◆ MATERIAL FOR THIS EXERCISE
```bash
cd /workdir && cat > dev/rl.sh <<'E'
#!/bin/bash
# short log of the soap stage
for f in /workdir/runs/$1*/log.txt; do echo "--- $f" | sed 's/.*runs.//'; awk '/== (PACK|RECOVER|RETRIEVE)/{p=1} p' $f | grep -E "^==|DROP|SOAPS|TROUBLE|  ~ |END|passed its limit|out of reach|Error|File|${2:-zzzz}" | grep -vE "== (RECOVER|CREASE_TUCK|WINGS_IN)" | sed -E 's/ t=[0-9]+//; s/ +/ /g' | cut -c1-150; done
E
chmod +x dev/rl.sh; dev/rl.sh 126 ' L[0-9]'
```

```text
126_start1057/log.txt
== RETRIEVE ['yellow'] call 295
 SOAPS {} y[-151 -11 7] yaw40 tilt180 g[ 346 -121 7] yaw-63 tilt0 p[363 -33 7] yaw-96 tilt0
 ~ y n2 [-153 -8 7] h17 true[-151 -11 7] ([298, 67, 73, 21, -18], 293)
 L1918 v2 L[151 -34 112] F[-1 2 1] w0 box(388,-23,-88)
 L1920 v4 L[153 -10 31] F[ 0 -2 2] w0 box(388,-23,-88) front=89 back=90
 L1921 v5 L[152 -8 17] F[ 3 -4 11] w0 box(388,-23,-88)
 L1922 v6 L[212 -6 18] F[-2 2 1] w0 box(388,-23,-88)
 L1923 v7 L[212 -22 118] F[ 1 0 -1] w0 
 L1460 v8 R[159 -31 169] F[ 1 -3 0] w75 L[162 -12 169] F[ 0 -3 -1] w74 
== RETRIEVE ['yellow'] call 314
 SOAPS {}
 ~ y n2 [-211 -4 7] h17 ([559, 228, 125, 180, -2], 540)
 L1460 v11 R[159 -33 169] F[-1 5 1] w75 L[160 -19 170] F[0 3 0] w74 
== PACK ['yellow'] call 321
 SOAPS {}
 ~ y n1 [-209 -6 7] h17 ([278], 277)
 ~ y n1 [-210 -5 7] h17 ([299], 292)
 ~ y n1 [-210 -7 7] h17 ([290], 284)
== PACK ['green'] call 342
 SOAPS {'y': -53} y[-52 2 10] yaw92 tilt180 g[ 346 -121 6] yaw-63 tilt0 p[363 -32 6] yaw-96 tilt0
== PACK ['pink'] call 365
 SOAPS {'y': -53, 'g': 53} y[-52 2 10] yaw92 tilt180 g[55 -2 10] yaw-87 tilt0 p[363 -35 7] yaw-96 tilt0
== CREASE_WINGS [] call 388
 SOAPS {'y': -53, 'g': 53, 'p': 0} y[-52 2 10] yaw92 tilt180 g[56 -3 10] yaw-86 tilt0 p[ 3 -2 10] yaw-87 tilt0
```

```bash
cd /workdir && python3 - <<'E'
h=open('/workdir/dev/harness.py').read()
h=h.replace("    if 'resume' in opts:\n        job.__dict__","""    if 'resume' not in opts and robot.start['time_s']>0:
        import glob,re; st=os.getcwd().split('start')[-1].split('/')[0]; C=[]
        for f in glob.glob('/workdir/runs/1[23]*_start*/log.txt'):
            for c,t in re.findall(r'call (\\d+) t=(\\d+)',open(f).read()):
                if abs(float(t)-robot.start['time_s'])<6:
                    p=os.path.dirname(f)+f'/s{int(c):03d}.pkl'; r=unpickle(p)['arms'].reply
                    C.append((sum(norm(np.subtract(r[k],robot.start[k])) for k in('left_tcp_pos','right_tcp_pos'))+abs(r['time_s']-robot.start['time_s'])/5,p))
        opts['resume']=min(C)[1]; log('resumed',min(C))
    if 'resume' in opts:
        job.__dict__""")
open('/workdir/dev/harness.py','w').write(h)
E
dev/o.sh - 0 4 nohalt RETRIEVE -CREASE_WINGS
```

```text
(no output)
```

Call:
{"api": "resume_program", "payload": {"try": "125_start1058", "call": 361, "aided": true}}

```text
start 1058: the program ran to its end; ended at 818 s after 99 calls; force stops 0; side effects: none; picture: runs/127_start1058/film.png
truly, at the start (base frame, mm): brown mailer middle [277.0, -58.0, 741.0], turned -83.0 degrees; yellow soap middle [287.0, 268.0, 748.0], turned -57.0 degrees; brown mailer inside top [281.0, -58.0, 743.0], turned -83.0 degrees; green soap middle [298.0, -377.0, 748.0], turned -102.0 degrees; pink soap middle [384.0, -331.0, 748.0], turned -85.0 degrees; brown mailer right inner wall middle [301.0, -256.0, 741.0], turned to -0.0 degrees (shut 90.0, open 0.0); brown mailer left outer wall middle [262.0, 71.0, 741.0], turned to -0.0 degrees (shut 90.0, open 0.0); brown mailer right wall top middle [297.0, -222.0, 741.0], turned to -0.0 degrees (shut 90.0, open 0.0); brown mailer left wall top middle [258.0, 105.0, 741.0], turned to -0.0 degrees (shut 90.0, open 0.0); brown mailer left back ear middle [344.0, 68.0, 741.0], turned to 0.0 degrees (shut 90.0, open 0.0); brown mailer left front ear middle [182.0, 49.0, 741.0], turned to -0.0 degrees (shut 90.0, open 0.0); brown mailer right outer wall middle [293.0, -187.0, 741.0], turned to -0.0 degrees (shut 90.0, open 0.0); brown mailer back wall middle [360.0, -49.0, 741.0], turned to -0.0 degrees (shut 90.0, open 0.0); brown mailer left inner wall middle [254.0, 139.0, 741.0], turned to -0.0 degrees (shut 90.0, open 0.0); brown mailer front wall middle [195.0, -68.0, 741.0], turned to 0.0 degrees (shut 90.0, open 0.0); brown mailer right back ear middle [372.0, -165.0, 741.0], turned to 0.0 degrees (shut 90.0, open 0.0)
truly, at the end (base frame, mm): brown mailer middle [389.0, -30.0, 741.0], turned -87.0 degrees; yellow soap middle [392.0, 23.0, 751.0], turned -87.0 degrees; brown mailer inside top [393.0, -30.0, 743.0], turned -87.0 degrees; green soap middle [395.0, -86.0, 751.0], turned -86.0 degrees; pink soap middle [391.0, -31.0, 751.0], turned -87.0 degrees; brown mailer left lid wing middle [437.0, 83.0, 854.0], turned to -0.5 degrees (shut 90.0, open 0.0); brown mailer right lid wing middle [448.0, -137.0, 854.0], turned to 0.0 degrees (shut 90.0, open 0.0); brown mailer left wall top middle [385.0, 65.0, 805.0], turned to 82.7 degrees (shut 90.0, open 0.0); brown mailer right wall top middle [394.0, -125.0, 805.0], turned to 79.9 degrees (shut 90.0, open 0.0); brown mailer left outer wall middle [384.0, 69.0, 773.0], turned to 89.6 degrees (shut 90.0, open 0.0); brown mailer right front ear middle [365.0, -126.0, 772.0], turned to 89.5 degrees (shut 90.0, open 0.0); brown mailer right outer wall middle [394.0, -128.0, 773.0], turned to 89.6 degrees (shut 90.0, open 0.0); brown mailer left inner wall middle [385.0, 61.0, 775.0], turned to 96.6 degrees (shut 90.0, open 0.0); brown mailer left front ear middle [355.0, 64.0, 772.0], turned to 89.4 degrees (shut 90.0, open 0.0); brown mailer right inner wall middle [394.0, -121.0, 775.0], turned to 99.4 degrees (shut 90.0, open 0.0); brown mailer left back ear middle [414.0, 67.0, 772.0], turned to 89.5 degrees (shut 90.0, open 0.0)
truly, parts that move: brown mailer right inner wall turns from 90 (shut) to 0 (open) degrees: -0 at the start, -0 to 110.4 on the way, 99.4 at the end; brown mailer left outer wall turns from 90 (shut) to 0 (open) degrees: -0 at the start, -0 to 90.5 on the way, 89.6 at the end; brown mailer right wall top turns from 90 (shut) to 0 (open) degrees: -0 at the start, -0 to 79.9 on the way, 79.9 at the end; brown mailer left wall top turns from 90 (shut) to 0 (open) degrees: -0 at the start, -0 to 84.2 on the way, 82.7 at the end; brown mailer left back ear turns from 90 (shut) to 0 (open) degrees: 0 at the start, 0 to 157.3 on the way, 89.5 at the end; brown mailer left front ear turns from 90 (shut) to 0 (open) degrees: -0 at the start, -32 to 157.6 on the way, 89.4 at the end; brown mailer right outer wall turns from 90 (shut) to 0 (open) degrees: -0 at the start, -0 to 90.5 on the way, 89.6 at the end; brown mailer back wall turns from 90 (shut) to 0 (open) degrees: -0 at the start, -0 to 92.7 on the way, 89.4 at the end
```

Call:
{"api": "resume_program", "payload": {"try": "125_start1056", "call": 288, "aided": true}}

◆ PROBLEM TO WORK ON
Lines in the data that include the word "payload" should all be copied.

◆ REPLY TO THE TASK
{"api": "resume_program", "payload": {"try": "125_start1058", "call": 361, "aided": true}}
{"api": "resume_program", "payload": {"try": "125_start1056", "call": 288, "aided": true}}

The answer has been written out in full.